A 61-year-old man from England who received two doses of the Pfizer/BioNTech vaccine developed facial paralysis. The U.K. National Health Service (NHS) confirmed the adverse reaction involving paralysis on one side of the face in a new report. Despite this, the NHS insisted that cases of post-inoculation Bell’s palsy such as the one experienced by the patient were “very rare.”
A paper published July 19 in BMJ Case Reports elaborated on the circumstances surrounding the 61-year-old. It said that the man did not have a previous history of facial paralysis and had no allergies to vaccines or other drugs. However, he had a number of underlying conditions, such as high blood pressure and Type 2 diabetes.
The man received his first dose of the Pfizer/BioNTech vaccine on Jan. 18, 2021. Five hours after his inoculation, the muscles on the right side of his face weakened. He visited the emergency room of a local hospital the next day, where he was prescribed the steroid prednisolone. The facial paralysis resolved after a four-week treatment period with the steroid.
Six weeks after his first dose, the man received his second dose of the Pfizer/BioNTech mRNA vaccine. Two days after his final vaccine dose, the Bell’s palsy episode returned – this time on the left side of his face. The symptoms he reported included dribbling, difficulty swallowing and being unable to fully close his left eye.
Once more, he visited the emergency room and was again prescribed prednisolone to address the paralysis. The man later said during a follow-up telephone call two weeks later that he was almost back to normal after the treatment.

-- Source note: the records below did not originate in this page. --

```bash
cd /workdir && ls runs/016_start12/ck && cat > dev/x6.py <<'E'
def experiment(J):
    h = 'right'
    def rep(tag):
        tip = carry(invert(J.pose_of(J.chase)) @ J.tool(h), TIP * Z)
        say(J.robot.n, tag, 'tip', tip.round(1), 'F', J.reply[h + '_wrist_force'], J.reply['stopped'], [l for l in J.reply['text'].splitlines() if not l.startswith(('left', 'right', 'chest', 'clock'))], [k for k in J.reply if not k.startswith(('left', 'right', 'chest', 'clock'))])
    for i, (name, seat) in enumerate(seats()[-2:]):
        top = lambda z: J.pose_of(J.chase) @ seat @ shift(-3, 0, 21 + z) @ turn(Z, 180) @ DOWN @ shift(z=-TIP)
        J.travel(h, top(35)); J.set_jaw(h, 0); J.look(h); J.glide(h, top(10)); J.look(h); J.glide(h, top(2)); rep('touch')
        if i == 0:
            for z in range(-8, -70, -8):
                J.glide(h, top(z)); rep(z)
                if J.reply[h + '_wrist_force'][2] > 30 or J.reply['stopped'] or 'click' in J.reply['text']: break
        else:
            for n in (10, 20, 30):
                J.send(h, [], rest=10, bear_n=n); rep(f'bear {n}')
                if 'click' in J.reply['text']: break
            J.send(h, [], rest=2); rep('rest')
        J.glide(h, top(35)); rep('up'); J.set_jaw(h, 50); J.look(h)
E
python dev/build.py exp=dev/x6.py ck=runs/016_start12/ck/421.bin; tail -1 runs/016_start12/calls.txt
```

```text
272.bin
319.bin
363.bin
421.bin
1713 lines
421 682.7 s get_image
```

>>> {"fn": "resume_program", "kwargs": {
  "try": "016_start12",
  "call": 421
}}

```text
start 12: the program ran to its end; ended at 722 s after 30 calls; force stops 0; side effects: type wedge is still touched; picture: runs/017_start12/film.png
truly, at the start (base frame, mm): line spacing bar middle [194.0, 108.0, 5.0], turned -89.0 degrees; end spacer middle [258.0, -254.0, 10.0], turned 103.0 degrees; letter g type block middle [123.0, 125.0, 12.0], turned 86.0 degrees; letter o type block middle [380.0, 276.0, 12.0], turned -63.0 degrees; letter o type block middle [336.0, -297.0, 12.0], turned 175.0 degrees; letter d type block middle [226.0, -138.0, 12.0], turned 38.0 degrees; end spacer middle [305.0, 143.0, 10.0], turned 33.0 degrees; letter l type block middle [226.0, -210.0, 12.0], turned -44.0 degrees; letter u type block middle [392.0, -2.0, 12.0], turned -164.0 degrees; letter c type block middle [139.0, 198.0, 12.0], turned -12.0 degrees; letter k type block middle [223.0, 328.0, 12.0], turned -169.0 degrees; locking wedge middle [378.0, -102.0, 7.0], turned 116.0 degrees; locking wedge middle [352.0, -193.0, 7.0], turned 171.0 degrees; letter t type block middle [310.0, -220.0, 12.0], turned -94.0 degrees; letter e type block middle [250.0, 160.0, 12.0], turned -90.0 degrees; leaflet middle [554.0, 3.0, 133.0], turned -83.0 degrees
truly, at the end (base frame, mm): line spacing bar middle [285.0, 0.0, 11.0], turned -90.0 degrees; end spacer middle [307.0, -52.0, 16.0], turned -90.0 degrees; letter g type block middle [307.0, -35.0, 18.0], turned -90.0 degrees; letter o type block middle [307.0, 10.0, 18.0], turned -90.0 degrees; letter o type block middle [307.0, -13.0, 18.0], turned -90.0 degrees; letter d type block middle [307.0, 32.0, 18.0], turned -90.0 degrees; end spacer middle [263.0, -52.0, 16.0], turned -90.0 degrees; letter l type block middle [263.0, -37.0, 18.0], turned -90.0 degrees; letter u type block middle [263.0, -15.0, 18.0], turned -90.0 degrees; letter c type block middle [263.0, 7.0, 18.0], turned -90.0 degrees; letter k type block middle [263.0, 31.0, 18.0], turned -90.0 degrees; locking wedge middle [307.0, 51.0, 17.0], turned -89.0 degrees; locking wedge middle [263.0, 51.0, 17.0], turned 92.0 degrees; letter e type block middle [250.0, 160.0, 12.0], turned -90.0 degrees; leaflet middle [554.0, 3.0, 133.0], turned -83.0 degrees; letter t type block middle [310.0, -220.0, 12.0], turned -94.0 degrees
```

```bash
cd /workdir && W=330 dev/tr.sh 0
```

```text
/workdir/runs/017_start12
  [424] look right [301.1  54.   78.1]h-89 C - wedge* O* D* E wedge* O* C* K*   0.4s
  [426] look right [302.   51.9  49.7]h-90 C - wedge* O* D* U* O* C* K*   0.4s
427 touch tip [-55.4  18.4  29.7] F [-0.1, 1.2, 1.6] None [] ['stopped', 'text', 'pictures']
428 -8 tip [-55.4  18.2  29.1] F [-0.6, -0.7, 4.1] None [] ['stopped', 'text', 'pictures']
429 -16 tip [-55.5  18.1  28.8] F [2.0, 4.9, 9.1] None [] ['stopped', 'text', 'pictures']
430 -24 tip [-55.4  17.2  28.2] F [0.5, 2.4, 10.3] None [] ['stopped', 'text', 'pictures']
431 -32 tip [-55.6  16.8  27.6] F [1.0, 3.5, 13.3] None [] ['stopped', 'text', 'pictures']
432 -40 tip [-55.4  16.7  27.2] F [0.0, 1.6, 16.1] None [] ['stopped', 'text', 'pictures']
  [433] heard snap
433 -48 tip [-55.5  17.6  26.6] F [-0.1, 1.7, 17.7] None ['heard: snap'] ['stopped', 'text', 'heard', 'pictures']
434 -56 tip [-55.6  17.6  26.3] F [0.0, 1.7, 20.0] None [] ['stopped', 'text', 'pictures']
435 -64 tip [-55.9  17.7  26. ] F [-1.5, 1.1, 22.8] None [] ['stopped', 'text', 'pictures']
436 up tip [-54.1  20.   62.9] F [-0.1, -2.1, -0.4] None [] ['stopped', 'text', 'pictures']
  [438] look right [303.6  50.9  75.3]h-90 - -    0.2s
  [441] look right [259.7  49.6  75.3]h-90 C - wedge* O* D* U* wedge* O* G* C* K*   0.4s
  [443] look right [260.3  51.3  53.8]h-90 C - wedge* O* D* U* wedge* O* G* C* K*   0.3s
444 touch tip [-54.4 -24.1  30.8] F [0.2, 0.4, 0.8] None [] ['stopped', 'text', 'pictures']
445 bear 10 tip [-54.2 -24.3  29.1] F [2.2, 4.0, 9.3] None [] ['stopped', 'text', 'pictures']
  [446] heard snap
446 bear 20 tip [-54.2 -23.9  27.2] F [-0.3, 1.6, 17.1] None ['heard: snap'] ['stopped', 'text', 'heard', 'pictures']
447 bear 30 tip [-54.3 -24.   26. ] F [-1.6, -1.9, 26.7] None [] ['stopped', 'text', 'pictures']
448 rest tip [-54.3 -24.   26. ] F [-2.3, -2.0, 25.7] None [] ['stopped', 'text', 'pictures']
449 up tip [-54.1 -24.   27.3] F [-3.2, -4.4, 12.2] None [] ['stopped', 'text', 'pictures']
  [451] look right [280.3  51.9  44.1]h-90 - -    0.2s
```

The paper’s authors wrote that the man “has been advised to discuss future mRNA vaccines” with his physician on a case-to-case basis, “taking into account [the] risk versus benefit of having each vaccine” moving forward.
Patients with Bell’s palsy experience muscle weakness, as well as paralysis that causes half of their face to appear to droop. Symptoms typically improve within a few weeks, and patients fully recover in six months. However, a small number of patients either experience symptoms for a longer duration or have another bout of Bell’s palsy later in life.
While the exact causes of Bell’s palsy are unknown, scientists posit that an overreaction of the body’s immune system is behind it. The resulting overreaction leads to inflammation or swelling that damages a nerve responsible for facial movement. However, there are reports of people experiencing Bell’s palsy after inoculation – such as the 61-year-old man. (Related: Contrary to media reports, COVID-19 vaccines do cause a paralyzing facial condition.)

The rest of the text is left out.